En rythme annuel sur les sept premiers mois de 2023, les mises en chantier de logements atteignent péniblement 303 000 unités, comme en 1991, année précédant les points bas historiques de 1992 et 1993 (environ 275 000 unités). Si rien n’est fait dans le PLF 2024 pour enrayer la chute, chacun sait donc ce qu’il adviendra en 2024 et 2025. D’autant que la situation à l’amont de la filière reste très mauvaise, les ventes s’effondrant d’environ 35 % entre les premiers semestres 2022 et 2023, dans l’individuel diffus comme dans la promotion immobilière. Avec à peine plus de 150 000 unités en cumul sur douze mois à fin juin, les ventes aux particuliers définissent un plus bas depuis 2007 (année d’origine de la série), 75 000 unités de moins que la moyenne observée depuis cette date.
Le non résidentiel neuf déçoit encore. En glissement annuel sur sept mois à fin juillet 2023, les surfaces commencées abandonnent 19,2 %, sans changement de rythme récent, et les surfaces autorisées baissent de 1,5 %. Il n’y donc plus de relai à espérer de ce segment. Il faut toutefois signaler le retour de la commande publique. De fait, les bâtiments administratifs, qui pèsent pour 14 % du non résidentiel, ressortent en hausse de 8,4 % côté permis. Plusieurs développements hospitaliers l’expliquent, mais aussi de nombreux chantiers lancés par les collectivités locales, comme en atteste la hausse prévue de 2 % en volume de la dépense en bâtiment de ces acteurs.

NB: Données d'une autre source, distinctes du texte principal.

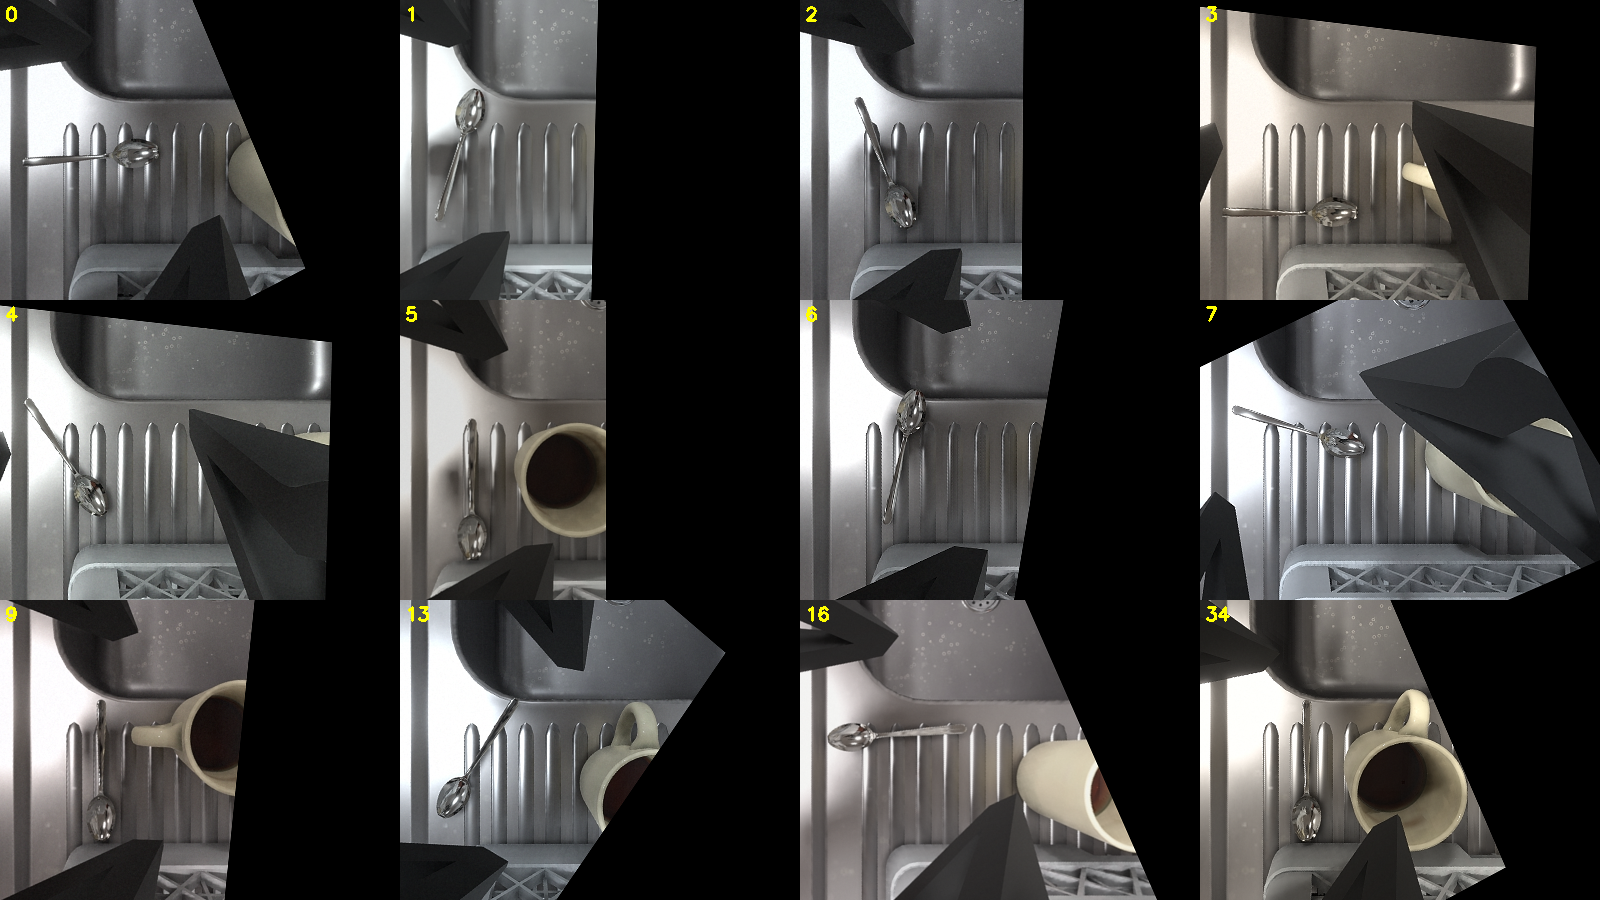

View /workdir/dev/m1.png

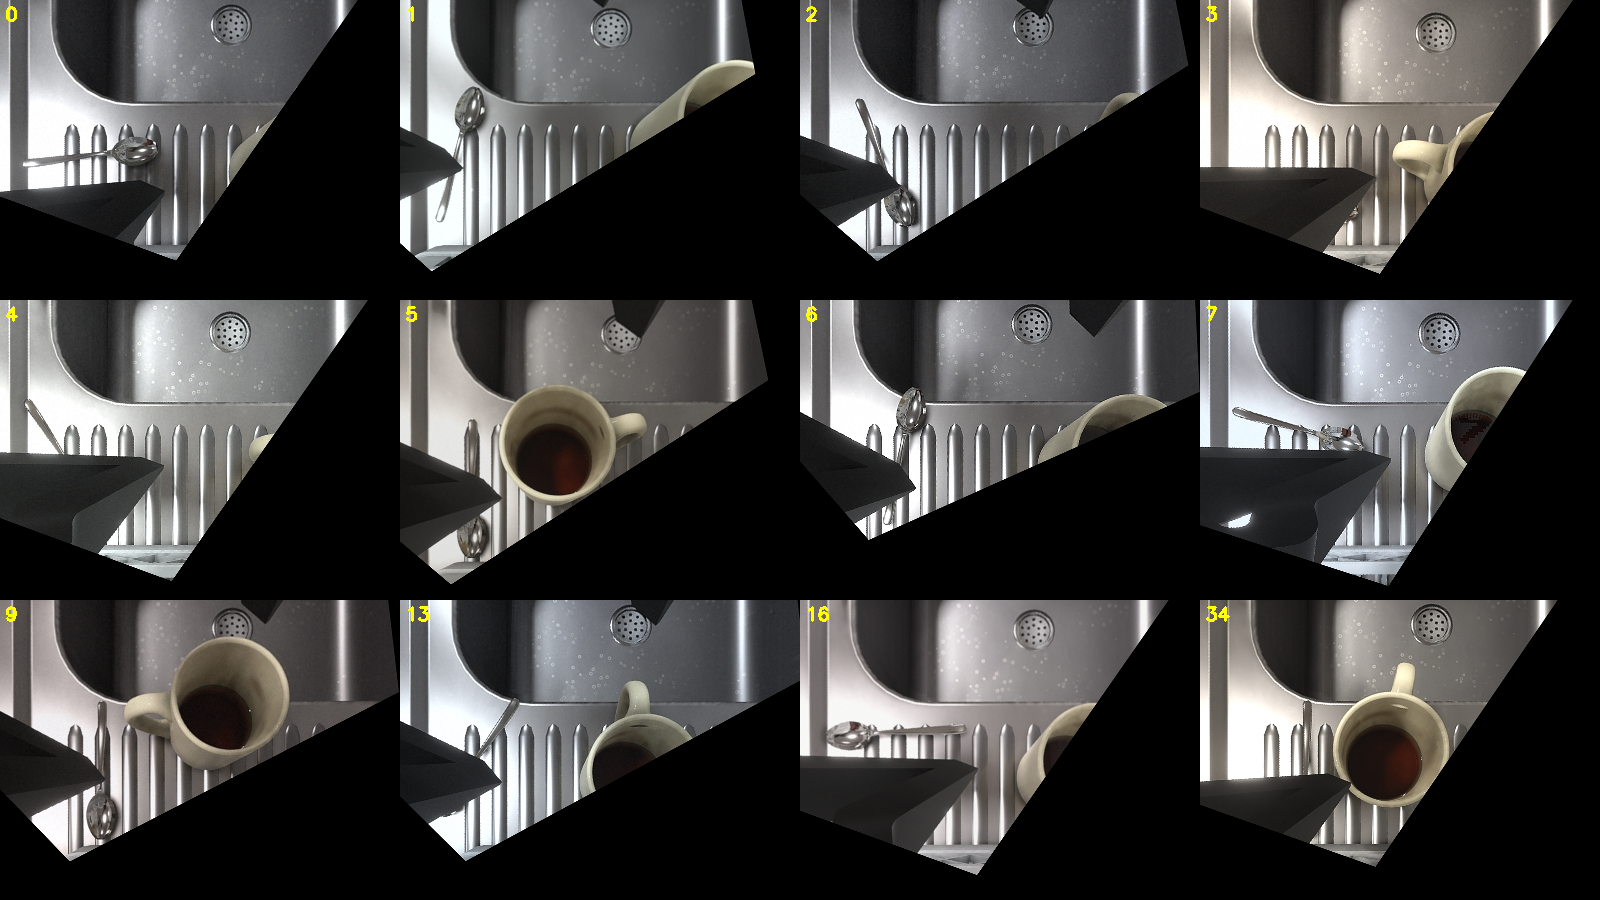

Enfin l’amélioration-entretien, marché qui compte pour 54 % de l’activité du bâtiment, accélère un peu au deuxième trimestre 2023. Le chiffre d’affaires réalisé affiche + 2,4 % en volume sur un an. Il en va de même de la rénovation énergétique, avec + 2,3 %.
Le bâtiment reste créateur d’emploi sur l’ensemble du premier semestre 2023
Compte tenu de ces évolutions et de la dynamique enregistrée sur le premier trimestre, le bâtiment reste créateur d’emploi sur l’ensemble du premier semestre 2023 avec, en solde net, 2 600 postes de plus qu’au même semestre de 2022. Plus en détail, la hausse des effectifs salariés de 2 900 unités fait plus que compenser les 300 postes intérimaires en équivalent-emplois à temps plein (ETP) perdus.
Toutefois, entre les deuxièmes trimestres 2022 et 2023, l’emploi salarié commence à se replier, de -1 800 postes précisément, alors que l’emploi intérimaire affiche 1 000 postes ETP de plus. L’emploi global s’infléchit donc et semble s’accompagner d’un basculement vers l’intérim, sans doute du fait d’une prudence accrue des entrepreneurs face à des perspectives qui s’assombrissent.
Cette relative prudence joue probablement un rôle dans la résistance de l’appareil de production. Les défaillances d’entreprises de bâtiment progressent clairement sur un an, précisément de près de 39 % entre les huit premiers mois 2022 et 2023. Toutefois, la base de comparaison bénéficie encore de l’accompagnement public post-Covid-19. Plus économiquement, le nombre d’entreprises du bâtiment en procédure collective s’affichent toujours 4,6 % en-deçà des huit premiers mois de 2019.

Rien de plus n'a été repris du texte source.